Although taking time off is very exciting, it's not a great idea to let yourself mentally check out before you've left the office. If you don't prepare correctly, you'll find yourself with many phone calls, emails, missed meetings, and questions from colleagues upon your return. To avoid stress when you come back from vacation, we've provided a checklist to help you prepare for your departure.
1. Place conflicts on your calendar
Put your time off conflicts on your calendar as soon as possible, so coworkers are aware of your absence. If you don't let people know when you'll be unavailable, they might schedule an appointment or meeting with you while you're away from the office. As a result, when you return to work, you'll see that you've missed meetings and phone calls, and you might even have annoyed or perplexed clients questioning why you weren't more responsive.
Calendly is a calendar tool that we recommend if you need some help. Calendly is a scheduling application that works with your email software to keep track of your availability.
Their technology allows you to schedule meetings with customers, clients, and coworkers. For example, you can enter your vacation conflicts on your Outlook calendar, and the Calendly calendar will automatically sync your conflicts to their calendar. This implies that others won't be able to book time with you while you're on vacation because your conflict dates will no longer be available on Calendly.
2. Create an automated email & voicemail
Because your coworkers and customers may question why you haven't responded in days, setting up an automated response is a good idea.
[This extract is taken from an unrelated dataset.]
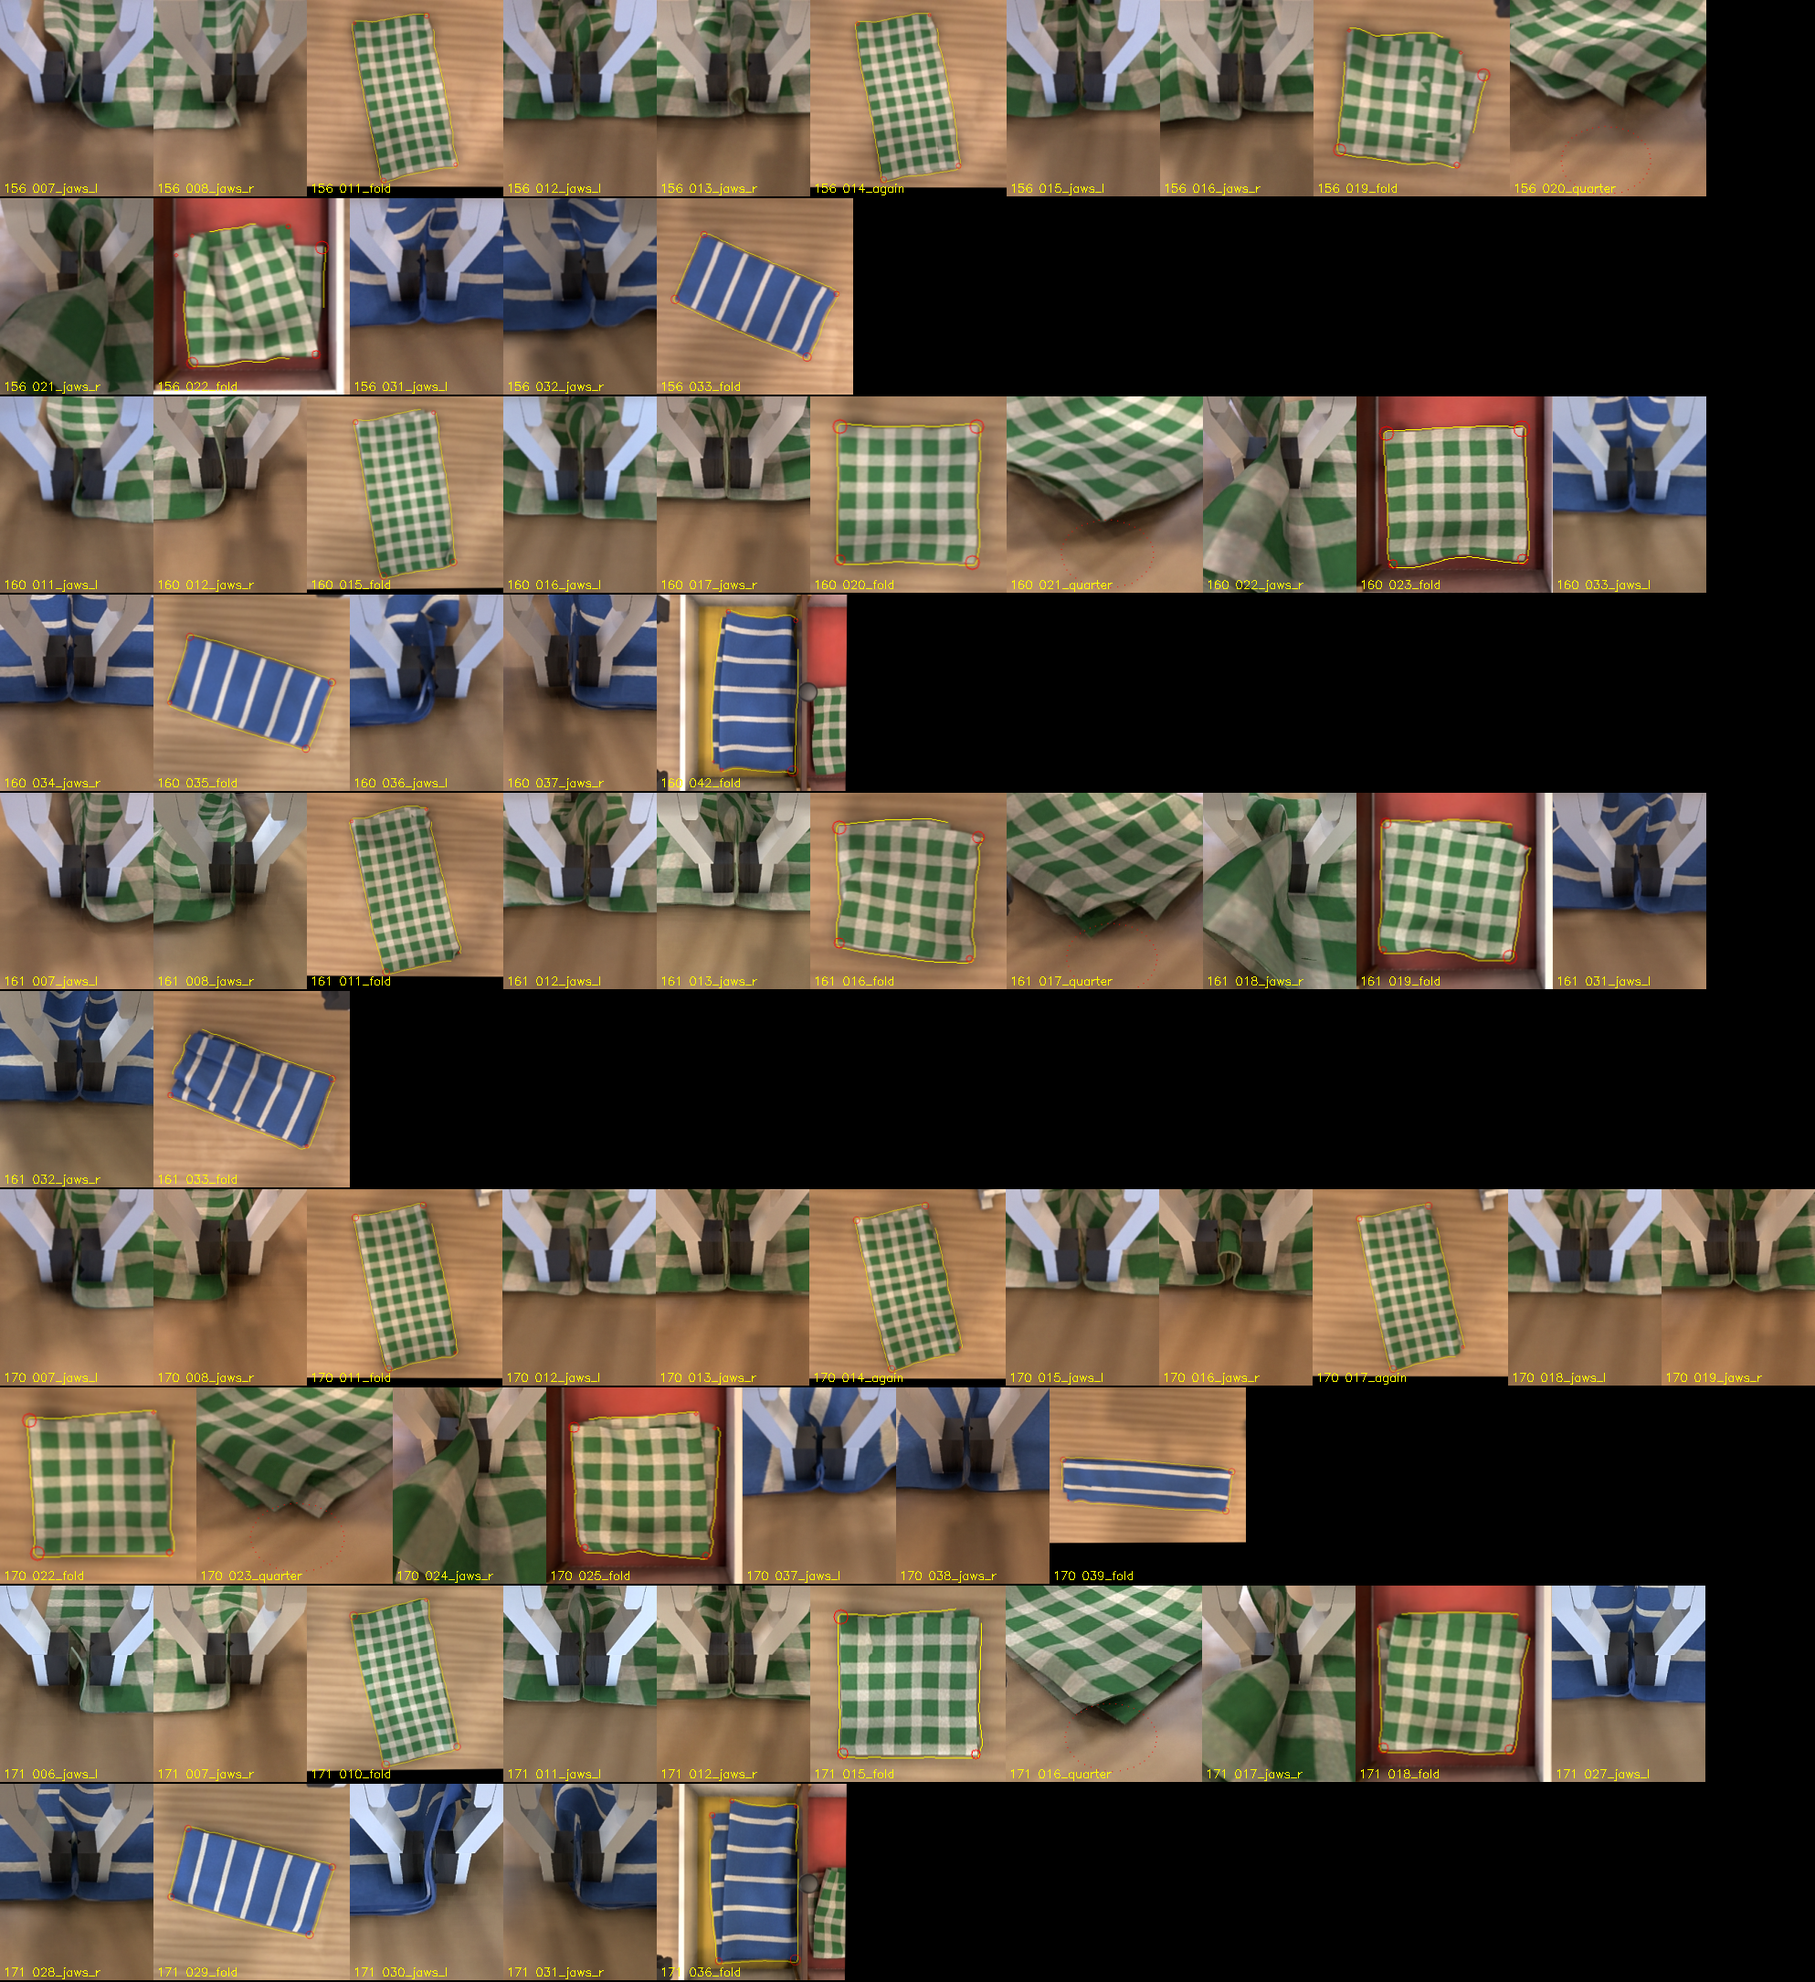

Create an automatic email response as well as a voicemail greeting. It's best if your message includes a greeting, explaining why you'll be out of the office, the dates you'll be unavailable, and when you'll return. Some employees will even disclose another colleague's contact information for critical issues. Here are some samples of how you can set up your out-of-office messages in various ways.
3. Inform your colleagues that you'll be away
Because not all organizations employ a time-tracking system with a well-organized time-off calendar, your coworkers may be unaware that you are going on vacation. Although using automated email and voicemail is a good idea, sending an email to your coworkers about a week before you depart is still a good idea. This step will allow them to ask you any questions they may have and tie up any loose ends before you embark on your journey.
4. Contact your important clients
If you work with a client regularly, you should notify them that you will be away from the office. It's a good idea to let your clients and customers know that you'll be unavailable for some time, just as you did with your coworkers. If they need to take care of things while you're gone, give them the contact information for another colleague so they may obtain help if they need it.
5. Make yourself a checklist
Make an organized list of your projects and tasks to avoid a giant "to do" list when you return. Make a list of the projects you're currently working on and plan how you'll finish them around a week before you depart. Any critical notes, progress updates, and necessary papers should be written down and attached to a shareable form. Your colleagues will be more informed if you are more thorough. Please make sure you write down all of the facts regarding your work if someone else has to finish them while you're gone. Without particular notes and instructions, someone unfamiliar with your project may not be able to assist you.
Determine which jobs can wait until you return and which projects you must complete immediately. Before you go, what do you want to accomplish? When you return, what can you achieve? Once you've completed all of your projects and tasks, delegate the most critical and time-sensitive activities to team members who can meet them while you're away. You'll have a well-organized list of tasks to complete when you return.
6. Clean out your office
This one step is an important step that is frequently overlooked. If you're going on vacation for a few days or weeks, you must clean your office thoroughly. Clean your workstation, empty your trash can and water your plants. Nobody wants to smell 1.5-week-old banana peels in their garbage can, and they'll probably forget to water your plants while you're gone. Clean up and get ready for your arrival so you can get back to work re-energized and ready to go.